Emerging growth company ¨
If an emerging growth company, indicate by check mark if the registrant has elected not to use the extended transition period for complying with any new or revised financial accounting standards provided pursuant to Section 13(a) of the Exchange Act. ¨
Item 1.01 | Entry into a Material Definitive Agreement. |
On January 30, 2025, Atlas Energy Solutions Inc. (the “Company”) entered into an underwriting agreement (the “Underwriting Agreement”) with Goldman Sachs & Co. LLC and Piper Sandler & Co., as representatives of the several underwriters (the “Underwriters”), relating to the previously announced underwritten offering of 11,500,000 shares of common stock, par value $0.01 per share, of the Company (the “Common Stock” and such offering, the “Offering”).
Under the terms of the Underwriting Agreement, the Company granted the Underwriters a 30-day option to purchase up to 1,725,000 additional shares of Common Stock (the “Option”). In connection with the Offering, Ben M. “Bud” Brigham, the Company’s Executive Chairman, purchased an aggregate of approximately 0.2 million shares of Common Stock in the Offering at the public offering price per share. In connection therewith, the Underwriters received a reduced underwriting discount on such shares purchased by Mr. Brigham compared with the other shares sold to the public in the Offering.
The Underwriting Agreement contains customary representations and warranties, agreements and obligations, closing conditions and termination provisions.

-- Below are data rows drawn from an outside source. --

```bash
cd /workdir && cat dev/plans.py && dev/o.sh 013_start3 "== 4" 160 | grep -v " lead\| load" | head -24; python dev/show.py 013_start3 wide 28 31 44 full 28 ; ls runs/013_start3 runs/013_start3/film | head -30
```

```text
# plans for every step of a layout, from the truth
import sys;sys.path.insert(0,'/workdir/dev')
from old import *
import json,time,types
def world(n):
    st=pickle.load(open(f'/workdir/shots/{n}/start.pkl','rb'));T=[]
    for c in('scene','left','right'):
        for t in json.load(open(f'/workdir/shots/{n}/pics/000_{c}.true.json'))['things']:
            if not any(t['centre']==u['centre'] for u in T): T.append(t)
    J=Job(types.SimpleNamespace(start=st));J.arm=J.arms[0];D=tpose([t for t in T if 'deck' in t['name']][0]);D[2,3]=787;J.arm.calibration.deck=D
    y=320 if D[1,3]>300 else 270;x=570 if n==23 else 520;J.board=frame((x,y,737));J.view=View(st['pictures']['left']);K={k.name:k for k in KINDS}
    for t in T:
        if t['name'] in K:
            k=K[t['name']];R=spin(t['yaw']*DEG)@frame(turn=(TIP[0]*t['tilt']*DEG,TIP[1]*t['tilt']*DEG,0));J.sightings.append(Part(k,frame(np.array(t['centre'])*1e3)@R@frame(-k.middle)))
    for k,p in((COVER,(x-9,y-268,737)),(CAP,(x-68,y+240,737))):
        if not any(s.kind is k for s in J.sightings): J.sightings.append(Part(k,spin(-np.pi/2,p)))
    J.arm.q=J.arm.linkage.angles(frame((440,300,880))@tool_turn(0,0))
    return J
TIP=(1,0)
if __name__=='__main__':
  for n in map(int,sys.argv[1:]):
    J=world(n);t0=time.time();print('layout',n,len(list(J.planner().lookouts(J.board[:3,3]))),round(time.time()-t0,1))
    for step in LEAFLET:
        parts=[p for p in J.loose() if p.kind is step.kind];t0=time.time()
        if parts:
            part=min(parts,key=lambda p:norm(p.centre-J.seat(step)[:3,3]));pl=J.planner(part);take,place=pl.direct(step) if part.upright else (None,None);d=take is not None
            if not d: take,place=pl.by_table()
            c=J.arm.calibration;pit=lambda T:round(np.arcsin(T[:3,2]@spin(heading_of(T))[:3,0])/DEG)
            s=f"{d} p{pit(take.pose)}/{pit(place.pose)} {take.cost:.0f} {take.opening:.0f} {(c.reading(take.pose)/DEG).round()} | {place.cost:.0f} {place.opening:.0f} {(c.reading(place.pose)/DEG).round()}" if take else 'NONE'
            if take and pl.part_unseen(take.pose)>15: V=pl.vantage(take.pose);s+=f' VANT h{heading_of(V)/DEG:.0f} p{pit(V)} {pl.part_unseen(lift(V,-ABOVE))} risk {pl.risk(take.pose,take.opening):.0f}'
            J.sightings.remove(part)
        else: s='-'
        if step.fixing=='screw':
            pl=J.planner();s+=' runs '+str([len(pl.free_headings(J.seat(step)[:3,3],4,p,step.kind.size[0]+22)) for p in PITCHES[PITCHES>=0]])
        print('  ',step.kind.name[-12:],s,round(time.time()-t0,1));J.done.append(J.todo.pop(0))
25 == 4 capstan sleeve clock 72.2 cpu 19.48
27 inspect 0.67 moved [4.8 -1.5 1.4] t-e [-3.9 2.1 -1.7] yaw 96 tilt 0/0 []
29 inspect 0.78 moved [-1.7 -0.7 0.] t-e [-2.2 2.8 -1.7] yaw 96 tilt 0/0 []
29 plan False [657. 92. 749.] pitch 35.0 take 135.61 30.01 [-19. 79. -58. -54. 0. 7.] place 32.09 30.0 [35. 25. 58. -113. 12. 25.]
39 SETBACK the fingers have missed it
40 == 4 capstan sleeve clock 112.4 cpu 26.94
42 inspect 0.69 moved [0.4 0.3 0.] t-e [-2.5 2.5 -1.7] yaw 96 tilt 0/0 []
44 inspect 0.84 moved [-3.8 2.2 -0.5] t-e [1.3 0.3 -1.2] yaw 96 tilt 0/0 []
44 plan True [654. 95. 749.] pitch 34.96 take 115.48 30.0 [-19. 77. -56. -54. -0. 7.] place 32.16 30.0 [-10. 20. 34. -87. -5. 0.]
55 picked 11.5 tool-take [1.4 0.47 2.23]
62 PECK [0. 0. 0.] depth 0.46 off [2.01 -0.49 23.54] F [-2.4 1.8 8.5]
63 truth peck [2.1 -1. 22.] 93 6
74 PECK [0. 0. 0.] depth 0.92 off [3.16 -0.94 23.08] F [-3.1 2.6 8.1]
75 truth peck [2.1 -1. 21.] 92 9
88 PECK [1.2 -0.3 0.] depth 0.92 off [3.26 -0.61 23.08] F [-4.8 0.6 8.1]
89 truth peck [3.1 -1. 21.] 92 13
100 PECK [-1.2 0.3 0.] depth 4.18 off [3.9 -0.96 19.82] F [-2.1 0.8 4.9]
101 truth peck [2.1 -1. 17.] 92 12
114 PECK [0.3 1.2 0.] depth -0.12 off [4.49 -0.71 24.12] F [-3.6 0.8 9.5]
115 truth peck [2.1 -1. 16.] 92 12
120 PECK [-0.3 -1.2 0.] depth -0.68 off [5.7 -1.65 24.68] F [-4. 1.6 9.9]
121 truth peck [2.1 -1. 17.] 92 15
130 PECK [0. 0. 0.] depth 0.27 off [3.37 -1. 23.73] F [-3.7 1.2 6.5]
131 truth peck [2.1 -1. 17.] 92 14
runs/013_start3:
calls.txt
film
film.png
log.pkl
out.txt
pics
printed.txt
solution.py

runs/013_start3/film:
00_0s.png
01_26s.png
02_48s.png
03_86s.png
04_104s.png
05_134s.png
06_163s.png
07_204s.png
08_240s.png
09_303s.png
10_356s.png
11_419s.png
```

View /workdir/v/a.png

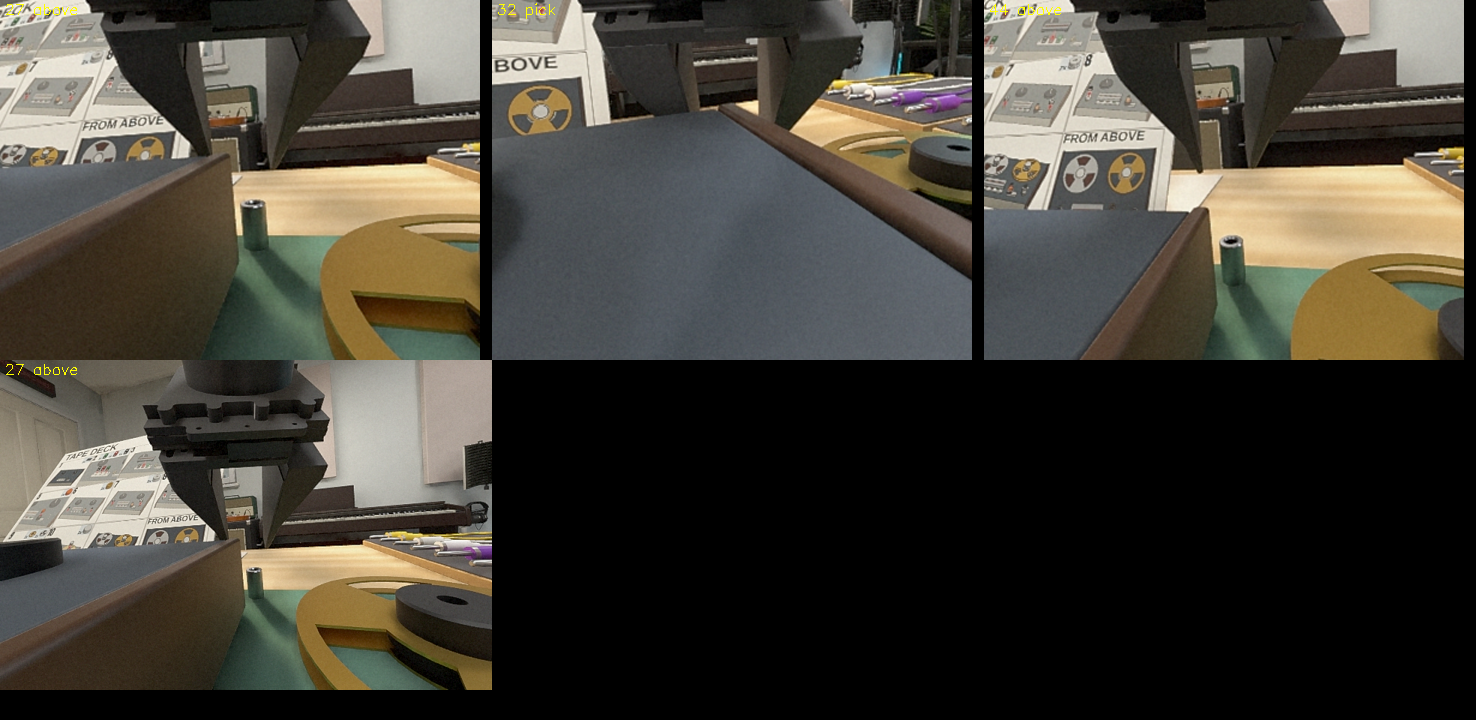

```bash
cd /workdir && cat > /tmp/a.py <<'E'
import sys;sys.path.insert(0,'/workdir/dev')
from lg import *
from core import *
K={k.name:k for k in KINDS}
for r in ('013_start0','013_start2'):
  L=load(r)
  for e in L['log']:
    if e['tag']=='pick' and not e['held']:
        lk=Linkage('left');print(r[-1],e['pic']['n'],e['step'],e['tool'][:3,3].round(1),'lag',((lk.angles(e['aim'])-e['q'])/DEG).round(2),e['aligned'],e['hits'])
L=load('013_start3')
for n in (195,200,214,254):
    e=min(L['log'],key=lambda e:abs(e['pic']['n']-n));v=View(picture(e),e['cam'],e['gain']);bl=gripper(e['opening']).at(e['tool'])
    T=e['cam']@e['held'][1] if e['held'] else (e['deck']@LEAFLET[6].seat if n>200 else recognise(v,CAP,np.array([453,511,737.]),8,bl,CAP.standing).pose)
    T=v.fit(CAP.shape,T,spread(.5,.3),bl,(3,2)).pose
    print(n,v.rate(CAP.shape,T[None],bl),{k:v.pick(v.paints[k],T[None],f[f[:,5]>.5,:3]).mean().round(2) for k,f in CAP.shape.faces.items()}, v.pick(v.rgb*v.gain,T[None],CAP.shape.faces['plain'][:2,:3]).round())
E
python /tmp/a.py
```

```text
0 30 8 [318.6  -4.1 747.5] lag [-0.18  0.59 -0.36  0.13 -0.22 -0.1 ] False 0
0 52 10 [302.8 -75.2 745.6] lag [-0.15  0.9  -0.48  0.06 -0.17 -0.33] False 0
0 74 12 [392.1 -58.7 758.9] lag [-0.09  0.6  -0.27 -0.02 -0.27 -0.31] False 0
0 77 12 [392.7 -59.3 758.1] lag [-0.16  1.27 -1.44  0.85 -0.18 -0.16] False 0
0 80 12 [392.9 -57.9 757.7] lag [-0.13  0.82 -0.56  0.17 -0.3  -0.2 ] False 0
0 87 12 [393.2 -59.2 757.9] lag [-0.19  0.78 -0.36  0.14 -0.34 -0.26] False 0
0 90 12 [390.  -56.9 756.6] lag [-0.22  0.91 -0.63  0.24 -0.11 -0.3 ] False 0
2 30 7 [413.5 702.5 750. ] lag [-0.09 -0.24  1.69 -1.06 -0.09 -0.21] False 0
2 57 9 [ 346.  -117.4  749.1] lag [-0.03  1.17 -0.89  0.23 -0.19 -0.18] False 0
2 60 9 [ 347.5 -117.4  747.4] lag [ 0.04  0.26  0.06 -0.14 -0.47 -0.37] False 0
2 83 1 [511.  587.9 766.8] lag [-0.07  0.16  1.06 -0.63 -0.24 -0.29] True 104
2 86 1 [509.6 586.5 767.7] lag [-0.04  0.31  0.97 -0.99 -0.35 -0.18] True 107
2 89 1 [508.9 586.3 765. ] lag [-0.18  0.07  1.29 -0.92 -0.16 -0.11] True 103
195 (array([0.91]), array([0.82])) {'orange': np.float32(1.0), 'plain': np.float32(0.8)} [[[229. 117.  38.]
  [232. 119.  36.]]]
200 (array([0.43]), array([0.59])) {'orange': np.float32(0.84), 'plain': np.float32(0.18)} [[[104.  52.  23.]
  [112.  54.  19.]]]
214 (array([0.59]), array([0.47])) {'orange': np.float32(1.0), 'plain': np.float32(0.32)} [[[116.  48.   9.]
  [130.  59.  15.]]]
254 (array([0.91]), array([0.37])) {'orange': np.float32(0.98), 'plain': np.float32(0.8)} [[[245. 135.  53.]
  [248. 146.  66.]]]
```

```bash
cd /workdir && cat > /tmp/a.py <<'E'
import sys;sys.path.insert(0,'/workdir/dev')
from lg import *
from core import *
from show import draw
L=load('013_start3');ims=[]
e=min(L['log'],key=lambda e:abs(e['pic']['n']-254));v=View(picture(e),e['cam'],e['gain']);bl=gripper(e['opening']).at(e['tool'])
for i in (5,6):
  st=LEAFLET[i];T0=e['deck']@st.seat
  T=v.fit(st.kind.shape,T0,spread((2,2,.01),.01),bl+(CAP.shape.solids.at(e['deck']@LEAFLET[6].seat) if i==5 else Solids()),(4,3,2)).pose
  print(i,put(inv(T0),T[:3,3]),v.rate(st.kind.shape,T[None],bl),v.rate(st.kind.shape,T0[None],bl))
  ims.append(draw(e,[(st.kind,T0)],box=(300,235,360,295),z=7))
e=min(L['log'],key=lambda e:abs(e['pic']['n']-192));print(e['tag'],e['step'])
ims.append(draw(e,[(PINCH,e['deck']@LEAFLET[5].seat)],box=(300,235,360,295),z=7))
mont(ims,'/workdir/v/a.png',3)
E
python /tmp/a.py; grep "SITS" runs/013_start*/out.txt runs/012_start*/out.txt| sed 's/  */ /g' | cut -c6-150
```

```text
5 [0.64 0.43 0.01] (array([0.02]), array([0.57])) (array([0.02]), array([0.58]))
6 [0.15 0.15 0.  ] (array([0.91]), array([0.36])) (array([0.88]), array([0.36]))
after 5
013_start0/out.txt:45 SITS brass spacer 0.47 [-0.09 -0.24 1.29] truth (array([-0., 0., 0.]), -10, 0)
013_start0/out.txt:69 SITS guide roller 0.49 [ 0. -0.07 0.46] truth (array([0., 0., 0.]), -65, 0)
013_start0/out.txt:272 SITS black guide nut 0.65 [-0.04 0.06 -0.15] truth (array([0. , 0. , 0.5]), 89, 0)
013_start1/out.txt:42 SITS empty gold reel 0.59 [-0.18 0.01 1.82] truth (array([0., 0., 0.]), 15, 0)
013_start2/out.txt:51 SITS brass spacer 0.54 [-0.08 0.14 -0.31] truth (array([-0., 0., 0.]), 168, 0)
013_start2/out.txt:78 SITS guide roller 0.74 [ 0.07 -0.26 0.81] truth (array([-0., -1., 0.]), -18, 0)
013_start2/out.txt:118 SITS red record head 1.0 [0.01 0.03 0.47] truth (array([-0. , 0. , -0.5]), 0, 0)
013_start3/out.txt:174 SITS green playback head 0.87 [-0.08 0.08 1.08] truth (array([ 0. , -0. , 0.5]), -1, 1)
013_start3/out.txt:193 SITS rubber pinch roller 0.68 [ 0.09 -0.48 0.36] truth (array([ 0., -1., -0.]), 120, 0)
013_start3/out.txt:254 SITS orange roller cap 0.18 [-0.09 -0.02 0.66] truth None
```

The Company has agreed to indemnify the Underwriters against certain liabilities, including liabilities under the Securities Act of 1933, as amended (the “Securities Act”), and to contribute to any payment that the Underwriters may be required to make because of any of those liabilities.
The Offering was made pursuant to a shelf registration statement on Form S-3 (File No. 333-279434) (the “Registration Statement”) that was filed with the U.S. Securities and Exchange Commission (the “SEC”) and became effective on May 15, 2024, including the prospectus forming a part of the Registration Statement, a preliminary prospectus supplement, which was filed with the SEC on January 30, 2025, and a final prospectus supplement, which was filed with the SEC on February 3, 2025, pursuant to Rule 424(b) under the Securities Act.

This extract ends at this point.